Он опять поднял голову. И с решительным видом сказал:
— Думаю, да. Все они такие. В свое время играл злодеев в кино. Смазливый. Из породы соблазнителей. Но не подумайте ничего такого. Просто Линда работала у него в клубе, как работают официанты или оркестр. Если вы ищете Линду, найти ее будет непросто.
Я вежливо поинтересовался:
— Можно узнать почему? Надеюсь, ее не закопали в саду?
Он встал, бесцветные глаза вспыхнули гневом. Облокотившись на стол, он довольно плавно взмахнул правой рукой и извлек небольшой автоматический пистолет примерно 25-го калибра с рукояткой из орехового дерева. Родной брат того, который я обнаружил в столе у Мерл. Его дуло грозно уставилось на меня. Я не пошевелился.
— Тот, кто обидит Линду, будет иметь дело со мной, — пригрозил он.
— Нашли чем испугать. Вы бы лучше настоящим пистолетом обзавелись, а то из этой игрушки только по мухам стрелять.
Он спрятал свой пистолетик во внутренний карман, пристально посмотрел на меня, взял со стола перчатки и направился к двери.
— Бесполезно с вами говорить, — сказал он. — Только и знаете, что острите.
— Минуточку, — сказал я, встал и обошел вокруг стола. — Вам, пожалуй, не стоит рассказывать матери о нашей встрече — хотя бы ради маленькой секретарши.
Он кивнул:
— Было бы что рассказывать.
— Разве что о двенадцати тысячах, которые вы должны Морни?
Он опустил глаза, поднял их, опять опустил:
— Неужели вы поверили, что я должен Алексу? Он бы мне в жизни не дал.
Я подошел к нему вплотную.
— Между прочим, — заметил я, — что-то непохоже, чтоб вы очень волновались за свою жену. По-моему, вы знаете, где она. Линда убежала вовсе не от вас. Она убежала от вашей матери.
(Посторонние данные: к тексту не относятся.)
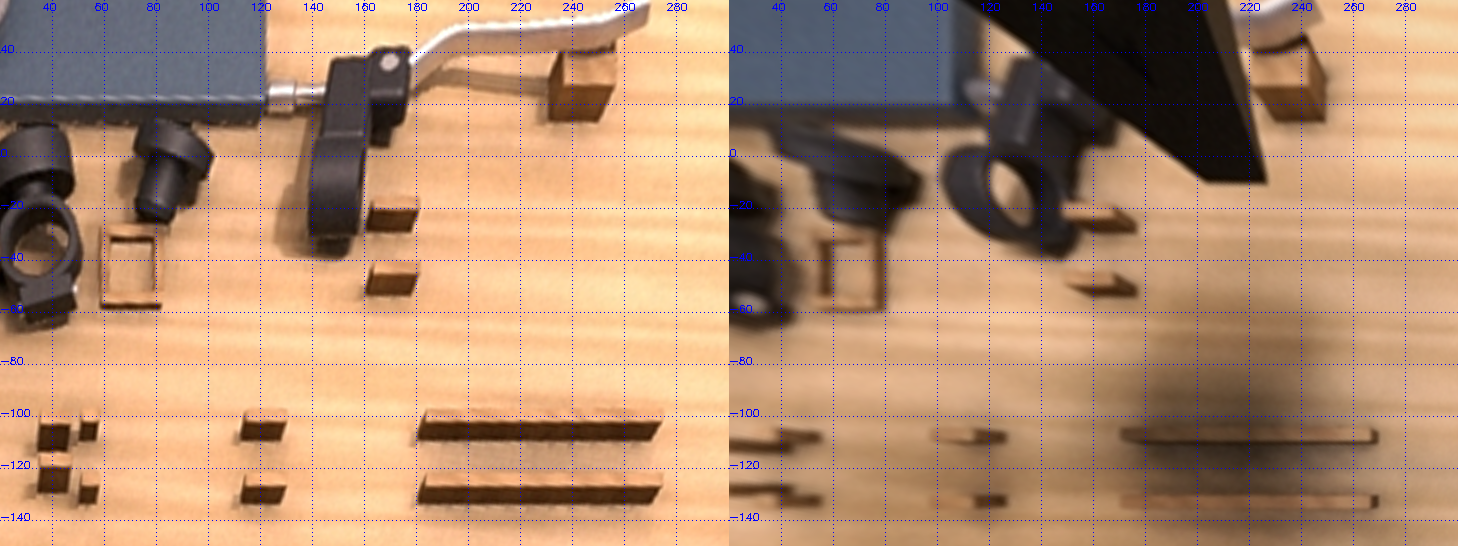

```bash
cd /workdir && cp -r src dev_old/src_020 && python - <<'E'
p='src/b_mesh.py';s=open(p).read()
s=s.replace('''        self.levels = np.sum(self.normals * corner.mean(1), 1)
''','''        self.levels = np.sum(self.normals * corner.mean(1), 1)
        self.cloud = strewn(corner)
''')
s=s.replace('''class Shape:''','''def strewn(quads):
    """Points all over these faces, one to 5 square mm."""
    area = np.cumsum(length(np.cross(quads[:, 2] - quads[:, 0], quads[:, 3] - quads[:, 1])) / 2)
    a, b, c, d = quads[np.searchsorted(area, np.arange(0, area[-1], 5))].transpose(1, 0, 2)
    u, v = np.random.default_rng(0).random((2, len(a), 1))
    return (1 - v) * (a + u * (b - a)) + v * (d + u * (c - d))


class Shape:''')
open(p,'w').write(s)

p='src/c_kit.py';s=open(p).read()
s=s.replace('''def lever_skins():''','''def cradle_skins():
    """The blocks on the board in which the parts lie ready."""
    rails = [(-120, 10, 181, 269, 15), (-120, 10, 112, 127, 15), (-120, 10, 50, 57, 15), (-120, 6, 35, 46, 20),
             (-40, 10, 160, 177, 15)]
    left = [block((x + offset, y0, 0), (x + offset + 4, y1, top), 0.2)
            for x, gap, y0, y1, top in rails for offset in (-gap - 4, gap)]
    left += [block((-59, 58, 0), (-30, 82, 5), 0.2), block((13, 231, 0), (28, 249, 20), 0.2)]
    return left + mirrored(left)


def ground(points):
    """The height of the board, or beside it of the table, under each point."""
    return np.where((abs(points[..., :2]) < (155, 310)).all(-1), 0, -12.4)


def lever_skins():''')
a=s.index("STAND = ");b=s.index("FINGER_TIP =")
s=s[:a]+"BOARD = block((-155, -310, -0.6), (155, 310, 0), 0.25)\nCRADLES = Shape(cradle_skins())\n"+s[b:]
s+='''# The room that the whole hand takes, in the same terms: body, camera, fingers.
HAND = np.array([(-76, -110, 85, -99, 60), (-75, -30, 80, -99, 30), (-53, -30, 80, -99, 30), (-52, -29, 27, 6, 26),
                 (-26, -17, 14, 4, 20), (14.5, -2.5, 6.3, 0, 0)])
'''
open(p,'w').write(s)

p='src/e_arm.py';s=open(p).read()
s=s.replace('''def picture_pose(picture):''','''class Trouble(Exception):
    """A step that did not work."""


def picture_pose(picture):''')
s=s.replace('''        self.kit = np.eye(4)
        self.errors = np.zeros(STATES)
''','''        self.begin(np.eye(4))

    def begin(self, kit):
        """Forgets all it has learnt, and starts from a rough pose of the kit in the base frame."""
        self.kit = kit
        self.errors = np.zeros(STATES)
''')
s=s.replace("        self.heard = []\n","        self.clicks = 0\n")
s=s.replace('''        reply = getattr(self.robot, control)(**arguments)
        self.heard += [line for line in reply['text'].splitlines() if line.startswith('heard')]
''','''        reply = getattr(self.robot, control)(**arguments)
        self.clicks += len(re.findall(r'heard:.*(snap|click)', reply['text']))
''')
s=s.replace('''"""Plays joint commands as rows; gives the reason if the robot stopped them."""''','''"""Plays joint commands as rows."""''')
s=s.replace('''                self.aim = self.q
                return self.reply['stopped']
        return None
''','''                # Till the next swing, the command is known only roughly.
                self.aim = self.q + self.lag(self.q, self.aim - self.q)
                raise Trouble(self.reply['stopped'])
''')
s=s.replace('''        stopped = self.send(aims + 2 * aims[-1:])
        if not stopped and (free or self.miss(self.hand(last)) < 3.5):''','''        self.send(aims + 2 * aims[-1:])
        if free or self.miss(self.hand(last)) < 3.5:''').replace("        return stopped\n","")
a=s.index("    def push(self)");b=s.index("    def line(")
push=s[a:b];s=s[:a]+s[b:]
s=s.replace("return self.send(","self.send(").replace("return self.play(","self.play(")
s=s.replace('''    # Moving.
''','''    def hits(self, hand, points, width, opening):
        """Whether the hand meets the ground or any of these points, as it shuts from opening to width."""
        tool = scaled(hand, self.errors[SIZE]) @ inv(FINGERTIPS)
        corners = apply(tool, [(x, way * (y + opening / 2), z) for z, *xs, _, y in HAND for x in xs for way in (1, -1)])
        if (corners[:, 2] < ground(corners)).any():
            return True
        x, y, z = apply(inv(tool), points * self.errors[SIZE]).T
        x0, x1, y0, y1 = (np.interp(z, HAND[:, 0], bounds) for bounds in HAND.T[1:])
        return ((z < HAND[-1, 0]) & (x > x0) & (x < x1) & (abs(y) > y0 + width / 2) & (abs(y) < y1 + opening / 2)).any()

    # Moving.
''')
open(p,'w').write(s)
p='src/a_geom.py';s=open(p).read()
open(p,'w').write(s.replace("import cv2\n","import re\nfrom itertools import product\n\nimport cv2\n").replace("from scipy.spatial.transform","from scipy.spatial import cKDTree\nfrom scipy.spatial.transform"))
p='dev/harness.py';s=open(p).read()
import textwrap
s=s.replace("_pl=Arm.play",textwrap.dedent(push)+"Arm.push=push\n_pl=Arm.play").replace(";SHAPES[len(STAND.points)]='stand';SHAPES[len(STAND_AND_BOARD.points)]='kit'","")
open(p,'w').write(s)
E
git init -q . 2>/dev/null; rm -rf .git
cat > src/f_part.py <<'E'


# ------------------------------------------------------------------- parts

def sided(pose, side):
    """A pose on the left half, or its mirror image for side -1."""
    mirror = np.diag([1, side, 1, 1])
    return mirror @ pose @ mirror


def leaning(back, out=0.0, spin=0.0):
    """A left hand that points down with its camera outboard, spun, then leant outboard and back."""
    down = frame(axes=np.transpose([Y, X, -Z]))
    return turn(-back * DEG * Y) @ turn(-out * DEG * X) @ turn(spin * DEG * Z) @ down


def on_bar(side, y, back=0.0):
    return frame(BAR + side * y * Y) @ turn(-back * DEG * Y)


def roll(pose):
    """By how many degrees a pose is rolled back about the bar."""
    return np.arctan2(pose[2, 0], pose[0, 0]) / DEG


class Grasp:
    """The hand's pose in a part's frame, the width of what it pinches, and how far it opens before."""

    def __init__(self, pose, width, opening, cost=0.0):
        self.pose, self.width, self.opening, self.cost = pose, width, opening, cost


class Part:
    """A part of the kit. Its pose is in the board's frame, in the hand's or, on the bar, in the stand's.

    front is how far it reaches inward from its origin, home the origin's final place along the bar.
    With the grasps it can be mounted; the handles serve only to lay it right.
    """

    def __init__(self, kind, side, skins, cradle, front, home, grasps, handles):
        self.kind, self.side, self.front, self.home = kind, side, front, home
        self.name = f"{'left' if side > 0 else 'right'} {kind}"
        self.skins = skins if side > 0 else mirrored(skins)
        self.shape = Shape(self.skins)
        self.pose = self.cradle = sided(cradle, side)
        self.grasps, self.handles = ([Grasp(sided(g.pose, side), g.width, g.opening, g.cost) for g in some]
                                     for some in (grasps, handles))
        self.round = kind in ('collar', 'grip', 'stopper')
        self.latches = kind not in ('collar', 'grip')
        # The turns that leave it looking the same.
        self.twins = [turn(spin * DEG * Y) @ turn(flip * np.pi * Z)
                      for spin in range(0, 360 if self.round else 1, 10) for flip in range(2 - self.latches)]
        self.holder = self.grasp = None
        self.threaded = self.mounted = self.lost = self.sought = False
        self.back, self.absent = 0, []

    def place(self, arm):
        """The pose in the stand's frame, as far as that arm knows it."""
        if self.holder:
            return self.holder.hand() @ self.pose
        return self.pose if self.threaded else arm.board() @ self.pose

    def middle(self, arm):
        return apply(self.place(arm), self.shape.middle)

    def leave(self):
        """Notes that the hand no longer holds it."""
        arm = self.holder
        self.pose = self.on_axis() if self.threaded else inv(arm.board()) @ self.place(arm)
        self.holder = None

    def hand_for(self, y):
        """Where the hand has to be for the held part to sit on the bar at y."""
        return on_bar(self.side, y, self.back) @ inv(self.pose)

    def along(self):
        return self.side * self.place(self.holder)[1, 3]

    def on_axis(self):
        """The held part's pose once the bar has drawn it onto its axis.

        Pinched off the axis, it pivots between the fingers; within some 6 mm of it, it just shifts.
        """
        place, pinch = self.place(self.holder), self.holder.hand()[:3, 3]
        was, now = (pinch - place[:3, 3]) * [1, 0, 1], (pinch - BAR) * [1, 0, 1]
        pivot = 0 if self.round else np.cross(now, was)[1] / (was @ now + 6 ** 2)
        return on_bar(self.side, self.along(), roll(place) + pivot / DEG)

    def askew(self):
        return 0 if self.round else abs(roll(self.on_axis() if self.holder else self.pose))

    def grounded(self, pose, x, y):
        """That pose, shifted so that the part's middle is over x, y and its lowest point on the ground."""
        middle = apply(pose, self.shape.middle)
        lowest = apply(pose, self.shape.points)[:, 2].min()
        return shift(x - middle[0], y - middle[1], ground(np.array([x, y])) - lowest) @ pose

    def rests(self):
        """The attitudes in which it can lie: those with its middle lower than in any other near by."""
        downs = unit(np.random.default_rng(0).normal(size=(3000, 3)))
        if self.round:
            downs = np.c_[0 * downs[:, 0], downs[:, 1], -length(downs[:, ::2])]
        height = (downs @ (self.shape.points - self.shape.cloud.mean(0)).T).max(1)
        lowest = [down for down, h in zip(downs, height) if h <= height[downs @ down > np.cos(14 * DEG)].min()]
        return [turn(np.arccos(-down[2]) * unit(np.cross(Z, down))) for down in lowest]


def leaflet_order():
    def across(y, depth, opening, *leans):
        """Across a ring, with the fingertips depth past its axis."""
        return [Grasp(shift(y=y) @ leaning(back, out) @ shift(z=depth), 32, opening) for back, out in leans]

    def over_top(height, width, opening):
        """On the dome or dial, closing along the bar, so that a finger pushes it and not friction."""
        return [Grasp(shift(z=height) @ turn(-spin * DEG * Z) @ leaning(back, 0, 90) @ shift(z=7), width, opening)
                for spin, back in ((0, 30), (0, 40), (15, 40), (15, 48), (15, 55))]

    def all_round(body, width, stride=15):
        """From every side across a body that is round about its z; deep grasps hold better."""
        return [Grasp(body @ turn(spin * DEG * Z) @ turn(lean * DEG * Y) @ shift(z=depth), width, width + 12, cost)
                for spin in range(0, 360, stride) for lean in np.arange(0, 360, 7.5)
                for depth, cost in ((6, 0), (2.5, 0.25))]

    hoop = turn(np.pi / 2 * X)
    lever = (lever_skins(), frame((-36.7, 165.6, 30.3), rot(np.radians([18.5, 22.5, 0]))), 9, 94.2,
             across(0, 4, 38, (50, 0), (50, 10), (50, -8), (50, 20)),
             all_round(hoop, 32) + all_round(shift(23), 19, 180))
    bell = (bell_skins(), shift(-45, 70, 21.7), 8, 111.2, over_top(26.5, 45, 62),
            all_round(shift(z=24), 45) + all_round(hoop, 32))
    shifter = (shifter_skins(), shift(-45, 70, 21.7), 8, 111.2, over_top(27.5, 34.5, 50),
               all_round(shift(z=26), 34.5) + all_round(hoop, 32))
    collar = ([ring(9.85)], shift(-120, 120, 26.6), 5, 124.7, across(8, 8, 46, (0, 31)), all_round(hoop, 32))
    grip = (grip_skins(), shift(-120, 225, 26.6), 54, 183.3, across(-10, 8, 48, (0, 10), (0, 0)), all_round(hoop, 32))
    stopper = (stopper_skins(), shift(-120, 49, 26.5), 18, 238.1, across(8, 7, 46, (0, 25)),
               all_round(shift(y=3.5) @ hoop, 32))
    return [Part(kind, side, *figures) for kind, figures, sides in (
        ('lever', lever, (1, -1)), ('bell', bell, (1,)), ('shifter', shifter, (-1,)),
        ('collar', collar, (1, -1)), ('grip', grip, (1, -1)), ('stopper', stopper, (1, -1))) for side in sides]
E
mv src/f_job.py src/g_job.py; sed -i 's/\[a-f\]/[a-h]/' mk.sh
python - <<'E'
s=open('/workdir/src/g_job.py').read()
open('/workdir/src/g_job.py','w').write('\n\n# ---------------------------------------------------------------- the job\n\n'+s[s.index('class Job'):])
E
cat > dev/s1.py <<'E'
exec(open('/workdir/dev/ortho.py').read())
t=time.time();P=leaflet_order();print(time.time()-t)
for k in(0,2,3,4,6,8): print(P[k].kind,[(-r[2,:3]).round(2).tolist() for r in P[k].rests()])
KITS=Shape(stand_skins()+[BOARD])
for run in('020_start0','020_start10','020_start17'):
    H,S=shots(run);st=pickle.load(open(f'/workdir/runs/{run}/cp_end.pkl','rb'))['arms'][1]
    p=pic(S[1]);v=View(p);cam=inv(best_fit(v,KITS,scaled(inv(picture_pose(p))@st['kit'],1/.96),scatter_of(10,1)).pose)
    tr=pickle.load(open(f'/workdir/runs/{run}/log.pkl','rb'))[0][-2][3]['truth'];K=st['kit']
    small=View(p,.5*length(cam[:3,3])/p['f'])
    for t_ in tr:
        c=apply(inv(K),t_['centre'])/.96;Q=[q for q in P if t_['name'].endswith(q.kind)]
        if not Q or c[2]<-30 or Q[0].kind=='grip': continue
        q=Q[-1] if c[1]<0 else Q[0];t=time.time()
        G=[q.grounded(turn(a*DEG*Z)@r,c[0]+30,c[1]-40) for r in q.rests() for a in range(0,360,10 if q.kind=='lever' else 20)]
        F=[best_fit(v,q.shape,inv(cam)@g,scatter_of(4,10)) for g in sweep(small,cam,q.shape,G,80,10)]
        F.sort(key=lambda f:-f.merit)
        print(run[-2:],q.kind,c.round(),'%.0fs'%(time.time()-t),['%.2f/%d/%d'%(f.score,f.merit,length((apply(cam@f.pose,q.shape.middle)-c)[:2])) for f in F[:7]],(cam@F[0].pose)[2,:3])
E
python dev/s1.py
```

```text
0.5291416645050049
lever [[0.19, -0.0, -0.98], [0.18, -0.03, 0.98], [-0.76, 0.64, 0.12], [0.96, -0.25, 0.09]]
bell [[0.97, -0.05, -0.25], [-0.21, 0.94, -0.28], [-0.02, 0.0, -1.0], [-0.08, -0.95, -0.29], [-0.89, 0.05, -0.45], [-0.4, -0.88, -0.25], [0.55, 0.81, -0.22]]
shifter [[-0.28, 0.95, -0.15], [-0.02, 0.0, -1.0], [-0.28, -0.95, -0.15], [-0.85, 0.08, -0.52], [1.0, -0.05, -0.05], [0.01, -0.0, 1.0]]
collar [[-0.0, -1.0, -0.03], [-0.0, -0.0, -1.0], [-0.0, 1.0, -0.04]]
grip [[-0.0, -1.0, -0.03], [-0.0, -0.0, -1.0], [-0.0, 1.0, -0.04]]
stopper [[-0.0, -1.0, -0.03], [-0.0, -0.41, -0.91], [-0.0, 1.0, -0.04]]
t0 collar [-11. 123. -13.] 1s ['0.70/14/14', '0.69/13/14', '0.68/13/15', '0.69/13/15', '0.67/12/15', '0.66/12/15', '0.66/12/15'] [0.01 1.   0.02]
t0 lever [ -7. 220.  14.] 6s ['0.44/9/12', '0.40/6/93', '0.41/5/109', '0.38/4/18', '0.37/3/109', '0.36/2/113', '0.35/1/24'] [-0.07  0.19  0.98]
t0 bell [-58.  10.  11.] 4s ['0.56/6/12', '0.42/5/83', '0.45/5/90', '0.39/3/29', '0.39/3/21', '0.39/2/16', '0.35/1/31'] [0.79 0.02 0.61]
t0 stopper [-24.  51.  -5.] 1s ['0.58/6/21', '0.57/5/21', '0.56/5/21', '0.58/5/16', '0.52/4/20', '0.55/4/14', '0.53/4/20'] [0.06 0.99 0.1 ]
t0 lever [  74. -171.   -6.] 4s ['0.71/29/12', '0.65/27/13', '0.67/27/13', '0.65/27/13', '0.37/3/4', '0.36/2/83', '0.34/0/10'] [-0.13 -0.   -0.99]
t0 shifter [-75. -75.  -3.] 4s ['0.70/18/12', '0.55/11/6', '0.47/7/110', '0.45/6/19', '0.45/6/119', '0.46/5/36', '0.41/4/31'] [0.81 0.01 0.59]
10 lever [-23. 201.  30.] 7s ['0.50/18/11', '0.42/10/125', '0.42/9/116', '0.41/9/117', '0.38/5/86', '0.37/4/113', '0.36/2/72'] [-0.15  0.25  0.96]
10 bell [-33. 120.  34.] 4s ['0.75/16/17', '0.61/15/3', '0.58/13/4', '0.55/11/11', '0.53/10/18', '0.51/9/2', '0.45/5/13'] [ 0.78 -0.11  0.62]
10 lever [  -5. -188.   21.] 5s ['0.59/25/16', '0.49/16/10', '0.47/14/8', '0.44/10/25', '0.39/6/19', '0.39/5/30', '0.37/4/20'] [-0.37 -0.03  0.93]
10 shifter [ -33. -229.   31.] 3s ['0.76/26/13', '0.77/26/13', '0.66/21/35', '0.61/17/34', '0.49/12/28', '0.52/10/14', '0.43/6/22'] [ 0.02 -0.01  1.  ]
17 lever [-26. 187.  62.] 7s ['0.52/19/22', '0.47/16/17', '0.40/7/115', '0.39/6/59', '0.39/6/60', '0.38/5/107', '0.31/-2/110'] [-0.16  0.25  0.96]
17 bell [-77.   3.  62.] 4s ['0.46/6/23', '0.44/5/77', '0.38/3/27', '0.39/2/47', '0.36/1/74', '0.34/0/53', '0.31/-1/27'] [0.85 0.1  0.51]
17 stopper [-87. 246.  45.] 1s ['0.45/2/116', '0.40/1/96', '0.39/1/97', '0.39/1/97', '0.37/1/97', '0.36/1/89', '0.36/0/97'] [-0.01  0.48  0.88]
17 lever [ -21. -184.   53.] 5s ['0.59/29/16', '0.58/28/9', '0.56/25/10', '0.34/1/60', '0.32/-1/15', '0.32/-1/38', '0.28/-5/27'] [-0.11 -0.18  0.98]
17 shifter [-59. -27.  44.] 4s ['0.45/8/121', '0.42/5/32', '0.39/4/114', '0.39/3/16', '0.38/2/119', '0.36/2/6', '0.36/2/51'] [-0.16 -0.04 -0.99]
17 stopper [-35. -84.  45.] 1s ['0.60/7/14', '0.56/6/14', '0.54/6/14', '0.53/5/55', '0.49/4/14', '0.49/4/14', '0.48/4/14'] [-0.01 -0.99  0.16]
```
Он поднял на меня глаза и натянул одну перчатку. Молча.
— Возможно, она найдет работу, — продолжал я, — и будет вас содержать.
Он опять уставился в пол, немного подался вправо, и кулак в перчатке описал в воздухе резкую дугу снизу вверх. Я увернулся, схватил его за запястье и, надавив, медленно отвел кулак к груди. Нога его поехала назад, и он тяжело засопел. Запястье тонкое, как у девушки. Мои пальцы обхватили его и сомкнулись.
Так мы и стояли, уставившись друг на друга. Дышит, как пьяный, раскрыв рот и растянув губы. На щеках красные пятна. Попытался вырваться, но я так давил на него, что ему пришлось, чтобы не упасть, сделать шаг назад. Теперь наши лица почти соприкасались.
— Что ж твой папаша не оставил тебе ни гроша? — улыбнулся я. — Или ты все спустил?
Он заговорил сквозь зубы, все еще пытаясь вырваться:
— Если уж вы суетесь не в свое дело и если имеете в виду Джаспера Мердока, так это не мой отец. Он меня терпеть не мог и не оставил мне ни цента. Мой отец, Хорас Брайт, разорился и выбросился из окна.